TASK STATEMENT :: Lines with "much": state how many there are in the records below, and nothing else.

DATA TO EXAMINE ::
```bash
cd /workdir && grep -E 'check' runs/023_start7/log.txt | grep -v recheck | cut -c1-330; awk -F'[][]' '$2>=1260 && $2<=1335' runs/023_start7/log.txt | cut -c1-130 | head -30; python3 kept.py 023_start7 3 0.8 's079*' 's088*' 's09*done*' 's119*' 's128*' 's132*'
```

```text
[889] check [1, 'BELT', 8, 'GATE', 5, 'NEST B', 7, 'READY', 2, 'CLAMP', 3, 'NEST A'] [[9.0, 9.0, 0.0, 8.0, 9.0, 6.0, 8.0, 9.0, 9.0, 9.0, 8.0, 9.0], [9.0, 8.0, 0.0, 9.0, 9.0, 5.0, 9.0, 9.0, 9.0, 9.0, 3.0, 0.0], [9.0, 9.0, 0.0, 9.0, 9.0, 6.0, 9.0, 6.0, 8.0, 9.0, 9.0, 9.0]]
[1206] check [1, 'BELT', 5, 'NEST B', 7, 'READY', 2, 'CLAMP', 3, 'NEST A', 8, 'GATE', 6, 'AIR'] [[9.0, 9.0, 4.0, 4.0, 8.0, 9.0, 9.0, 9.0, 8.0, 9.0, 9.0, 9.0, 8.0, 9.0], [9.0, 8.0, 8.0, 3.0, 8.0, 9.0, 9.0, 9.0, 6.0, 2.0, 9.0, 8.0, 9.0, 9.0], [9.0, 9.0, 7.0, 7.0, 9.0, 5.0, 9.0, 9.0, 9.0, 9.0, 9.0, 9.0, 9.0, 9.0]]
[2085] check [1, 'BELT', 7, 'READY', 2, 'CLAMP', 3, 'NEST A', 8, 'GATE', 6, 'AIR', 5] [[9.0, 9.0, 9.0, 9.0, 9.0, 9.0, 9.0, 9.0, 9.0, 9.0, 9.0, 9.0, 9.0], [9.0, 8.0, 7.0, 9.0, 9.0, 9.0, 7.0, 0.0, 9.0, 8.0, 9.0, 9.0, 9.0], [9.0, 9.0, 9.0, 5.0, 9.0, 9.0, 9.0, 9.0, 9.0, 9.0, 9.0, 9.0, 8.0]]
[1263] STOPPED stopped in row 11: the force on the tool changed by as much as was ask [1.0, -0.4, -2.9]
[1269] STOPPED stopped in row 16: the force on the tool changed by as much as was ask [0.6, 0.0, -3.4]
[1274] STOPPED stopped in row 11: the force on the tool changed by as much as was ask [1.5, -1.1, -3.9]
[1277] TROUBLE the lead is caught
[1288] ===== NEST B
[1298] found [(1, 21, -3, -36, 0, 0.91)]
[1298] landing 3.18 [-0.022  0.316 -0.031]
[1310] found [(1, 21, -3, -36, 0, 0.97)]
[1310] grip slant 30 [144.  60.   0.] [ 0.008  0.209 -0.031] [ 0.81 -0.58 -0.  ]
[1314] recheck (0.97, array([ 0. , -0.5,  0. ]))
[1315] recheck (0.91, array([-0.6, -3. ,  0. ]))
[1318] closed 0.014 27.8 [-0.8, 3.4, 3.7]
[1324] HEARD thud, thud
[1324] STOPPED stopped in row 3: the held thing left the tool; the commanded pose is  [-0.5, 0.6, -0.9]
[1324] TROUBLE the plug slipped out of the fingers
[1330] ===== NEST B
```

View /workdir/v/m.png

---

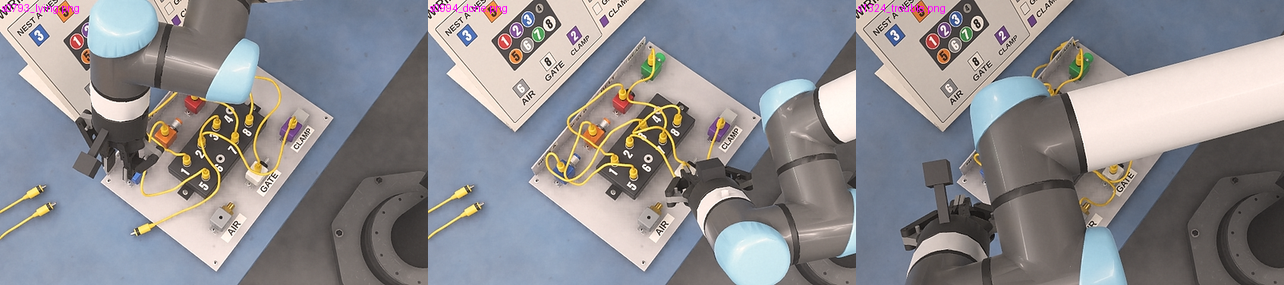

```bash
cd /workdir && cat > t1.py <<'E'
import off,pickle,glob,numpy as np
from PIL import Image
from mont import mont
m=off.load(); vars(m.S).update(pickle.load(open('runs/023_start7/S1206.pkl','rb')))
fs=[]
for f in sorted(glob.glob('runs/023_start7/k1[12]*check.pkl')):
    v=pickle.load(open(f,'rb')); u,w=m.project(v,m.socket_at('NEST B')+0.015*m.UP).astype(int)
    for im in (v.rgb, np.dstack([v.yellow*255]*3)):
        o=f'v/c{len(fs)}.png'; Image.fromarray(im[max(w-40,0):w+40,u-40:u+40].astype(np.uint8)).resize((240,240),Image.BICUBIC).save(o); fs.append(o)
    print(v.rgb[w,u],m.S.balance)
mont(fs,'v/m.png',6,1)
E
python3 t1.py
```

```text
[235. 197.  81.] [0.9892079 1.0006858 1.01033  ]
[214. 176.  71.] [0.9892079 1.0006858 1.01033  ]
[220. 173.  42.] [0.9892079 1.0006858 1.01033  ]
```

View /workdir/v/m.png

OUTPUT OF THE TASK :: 3